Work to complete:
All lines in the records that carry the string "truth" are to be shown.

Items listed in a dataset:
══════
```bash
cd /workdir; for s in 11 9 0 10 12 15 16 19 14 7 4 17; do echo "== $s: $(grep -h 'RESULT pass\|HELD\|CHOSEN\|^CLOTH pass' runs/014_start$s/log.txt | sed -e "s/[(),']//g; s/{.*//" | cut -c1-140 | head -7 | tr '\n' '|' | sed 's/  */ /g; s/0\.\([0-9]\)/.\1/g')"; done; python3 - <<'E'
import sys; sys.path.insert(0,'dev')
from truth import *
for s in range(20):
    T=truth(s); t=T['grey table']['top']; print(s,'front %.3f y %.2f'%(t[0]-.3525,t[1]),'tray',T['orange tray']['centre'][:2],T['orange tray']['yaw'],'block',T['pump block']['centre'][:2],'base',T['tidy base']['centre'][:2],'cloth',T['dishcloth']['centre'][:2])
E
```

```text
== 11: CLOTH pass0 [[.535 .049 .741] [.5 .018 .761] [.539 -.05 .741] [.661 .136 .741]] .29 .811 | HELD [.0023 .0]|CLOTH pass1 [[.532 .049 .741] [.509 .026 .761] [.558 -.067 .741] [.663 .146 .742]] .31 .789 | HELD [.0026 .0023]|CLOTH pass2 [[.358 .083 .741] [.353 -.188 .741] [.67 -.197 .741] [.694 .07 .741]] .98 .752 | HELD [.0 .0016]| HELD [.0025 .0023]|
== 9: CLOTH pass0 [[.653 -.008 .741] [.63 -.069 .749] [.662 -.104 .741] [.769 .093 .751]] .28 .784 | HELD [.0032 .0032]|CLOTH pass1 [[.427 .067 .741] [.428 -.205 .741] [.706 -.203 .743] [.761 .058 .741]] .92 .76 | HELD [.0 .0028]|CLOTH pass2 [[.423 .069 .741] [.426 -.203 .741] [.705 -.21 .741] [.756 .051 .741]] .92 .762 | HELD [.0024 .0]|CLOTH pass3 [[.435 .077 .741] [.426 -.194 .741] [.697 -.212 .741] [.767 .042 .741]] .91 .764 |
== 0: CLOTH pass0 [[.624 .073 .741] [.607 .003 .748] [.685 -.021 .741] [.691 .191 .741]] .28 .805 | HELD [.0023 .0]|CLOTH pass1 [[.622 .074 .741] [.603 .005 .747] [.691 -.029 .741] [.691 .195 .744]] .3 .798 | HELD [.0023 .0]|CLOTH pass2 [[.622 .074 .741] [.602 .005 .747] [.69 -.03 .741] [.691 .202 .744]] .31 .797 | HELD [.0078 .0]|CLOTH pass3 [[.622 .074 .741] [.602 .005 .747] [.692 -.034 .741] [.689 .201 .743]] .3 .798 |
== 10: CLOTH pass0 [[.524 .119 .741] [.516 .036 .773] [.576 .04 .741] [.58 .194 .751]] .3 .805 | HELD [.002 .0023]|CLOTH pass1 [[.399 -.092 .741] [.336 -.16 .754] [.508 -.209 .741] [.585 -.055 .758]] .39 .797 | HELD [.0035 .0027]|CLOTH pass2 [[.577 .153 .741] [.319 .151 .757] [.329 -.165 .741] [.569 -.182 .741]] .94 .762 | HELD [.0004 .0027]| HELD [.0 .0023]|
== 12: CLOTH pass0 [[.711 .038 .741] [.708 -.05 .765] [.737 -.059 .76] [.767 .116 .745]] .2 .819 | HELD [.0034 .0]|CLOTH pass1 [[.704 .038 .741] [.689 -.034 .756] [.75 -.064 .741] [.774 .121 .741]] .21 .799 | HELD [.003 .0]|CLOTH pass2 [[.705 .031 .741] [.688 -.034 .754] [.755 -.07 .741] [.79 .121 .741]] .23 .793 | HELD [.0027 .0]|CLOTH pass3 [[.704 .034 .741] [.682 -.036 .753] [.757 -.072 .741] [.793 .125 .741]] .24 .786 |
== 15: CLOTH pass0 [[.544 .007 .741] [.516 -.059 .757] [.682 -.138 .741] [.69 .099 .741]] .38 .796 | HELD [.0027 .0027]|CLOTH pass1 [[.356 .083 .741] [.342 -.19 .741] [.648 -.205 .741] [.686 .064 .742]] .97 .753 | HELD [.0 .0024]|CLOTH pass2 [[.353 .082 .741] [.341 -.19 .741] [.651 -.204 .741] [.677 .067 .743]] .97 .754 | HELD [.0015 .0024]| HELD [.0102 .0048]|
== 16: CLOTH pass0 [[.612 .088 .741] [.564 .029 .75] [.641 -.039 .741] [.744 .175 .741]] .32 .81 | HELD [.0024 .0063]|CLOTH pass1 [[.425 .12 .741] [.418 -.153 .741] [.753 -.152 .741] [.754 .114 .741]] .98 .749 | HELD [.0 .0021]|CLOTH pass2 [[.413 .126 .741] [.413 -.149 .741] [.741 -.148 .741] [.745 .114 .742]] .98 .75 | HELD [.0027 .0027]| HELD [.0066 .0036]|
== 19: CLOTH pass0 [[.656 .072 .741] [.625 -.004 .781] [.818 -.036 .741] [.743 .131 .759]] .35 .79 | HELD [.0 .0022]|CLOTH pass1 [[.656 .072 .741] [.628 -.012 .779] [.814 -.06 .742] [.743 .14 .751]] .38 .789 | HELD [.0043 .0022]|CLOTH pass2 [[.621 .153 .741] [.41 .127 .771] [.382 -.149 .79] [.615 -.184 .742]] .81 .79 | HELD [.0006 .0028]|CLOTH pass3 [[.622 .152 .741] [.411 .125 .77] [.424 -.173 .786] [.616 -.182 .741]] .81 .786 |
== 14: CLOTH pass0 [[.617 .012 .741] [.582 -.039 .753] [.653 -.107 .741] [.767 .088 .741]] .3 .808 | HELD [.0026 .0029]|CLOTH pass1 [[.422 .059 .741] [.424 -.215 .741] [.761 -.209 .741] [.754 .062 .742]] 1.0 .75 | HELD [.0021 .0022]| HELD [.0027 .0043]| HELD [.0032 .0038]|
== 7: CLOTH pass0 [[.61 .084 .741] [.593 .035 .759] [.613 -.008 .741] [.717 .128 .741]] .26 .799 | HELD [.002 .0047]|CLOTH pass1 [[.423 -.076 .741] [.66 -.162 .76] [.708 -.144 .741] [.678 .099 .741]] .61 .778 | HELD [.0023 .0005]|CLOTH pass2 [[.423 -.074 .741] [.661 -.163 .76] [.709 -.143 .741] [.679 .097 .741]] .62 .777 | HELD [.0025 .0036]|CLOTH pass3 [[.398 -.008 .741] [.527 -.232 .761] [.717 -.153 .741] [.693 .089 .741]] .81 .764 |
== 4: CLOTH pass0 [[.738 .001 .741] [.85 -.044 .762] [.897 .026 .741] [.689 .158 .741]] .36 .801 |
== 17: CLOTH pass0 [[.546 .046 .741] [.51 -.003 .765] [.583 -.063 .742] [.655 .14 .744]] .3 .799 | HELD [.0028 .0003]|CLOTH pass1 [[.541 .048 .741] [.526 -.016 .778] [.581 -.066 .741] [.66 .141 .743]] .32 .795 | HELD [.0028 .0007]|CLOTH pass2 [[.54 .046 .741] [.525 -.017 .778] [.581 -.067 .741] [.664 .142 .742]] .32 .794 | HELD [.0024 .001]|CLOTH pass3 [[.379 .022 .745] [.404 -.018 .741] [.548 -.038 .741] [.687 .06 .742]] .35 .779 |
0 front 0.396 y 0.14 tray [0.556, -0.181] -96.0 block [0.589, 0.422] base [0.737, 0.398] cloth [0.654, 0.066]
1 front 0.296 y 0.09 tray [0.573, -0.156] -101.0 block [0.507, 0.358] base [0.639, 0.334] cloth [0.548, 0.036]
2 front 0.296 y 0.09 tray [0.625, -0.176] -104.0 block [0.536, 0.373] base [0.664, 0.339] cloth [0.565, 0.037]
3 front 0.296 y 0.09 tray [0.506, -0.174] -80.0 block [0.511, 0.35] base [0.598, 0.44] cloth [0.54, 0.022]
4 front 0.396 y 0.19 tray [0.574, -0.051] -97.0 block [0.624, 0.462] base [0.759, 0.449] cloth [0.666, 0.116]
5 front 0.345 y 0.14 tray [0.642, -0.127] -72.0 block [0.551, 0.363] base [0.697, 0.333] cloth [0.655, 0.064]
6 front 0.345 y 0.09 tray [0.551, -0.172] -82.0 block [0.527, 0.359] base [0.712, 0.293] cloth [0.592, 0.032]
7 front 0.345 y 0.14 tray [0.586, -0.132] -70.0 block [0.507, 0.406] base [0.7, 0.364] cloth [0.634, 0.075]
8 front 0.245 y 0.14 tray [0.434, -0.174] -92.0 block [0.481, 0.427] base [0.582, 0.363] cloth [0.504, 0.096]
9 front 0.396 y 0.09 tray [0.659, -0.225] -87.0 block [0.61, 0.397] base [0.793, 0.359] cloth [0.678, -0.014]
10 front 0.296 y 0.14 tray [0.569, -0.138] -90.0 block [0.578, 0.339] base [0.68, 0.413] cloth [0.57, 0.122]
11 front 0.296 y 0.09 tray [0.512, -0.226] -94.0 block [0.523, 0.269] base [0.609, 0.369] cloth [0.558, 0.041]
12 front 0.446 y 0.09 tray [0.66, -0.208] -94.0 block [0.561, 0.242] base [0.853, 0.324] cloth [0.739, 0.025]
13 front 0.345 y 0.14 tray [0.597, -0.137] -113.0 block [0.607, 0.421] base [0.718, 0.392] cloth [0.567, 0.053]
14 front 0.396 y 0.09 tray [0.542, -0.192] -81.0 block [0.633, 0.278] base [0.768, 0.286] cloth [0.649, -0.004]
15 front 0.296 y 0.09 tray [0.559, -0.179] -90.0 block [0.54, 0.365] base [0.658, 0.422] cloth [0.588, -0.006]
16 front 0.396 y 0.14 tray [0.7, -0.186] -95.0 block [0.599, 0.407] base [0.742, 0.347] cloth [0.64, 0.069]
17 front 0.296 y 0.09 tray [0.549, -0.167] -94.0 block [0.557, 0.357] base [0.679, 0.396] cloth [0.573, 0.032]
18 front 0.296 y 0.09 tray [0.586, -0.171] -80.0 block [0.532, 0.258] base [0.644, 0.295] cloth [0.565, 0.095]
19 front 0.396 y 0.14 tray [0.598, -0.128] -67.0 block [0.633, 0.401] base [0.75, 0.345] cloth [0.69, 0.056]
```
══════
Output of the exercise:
from truth import *
    T=truth(s); t=T['grey table']['top']; print(s,'front %.3f y %.2f'%(t[0]-.3525,t[1]),'tray',T['orange tray']['centre'][:2],T['orange tray']['yaw'],'block',T['pump block']['centre'][:2],'base',T['tidy base']['centre'][:2],'cloth',T['dishcloth']['centre'][:2])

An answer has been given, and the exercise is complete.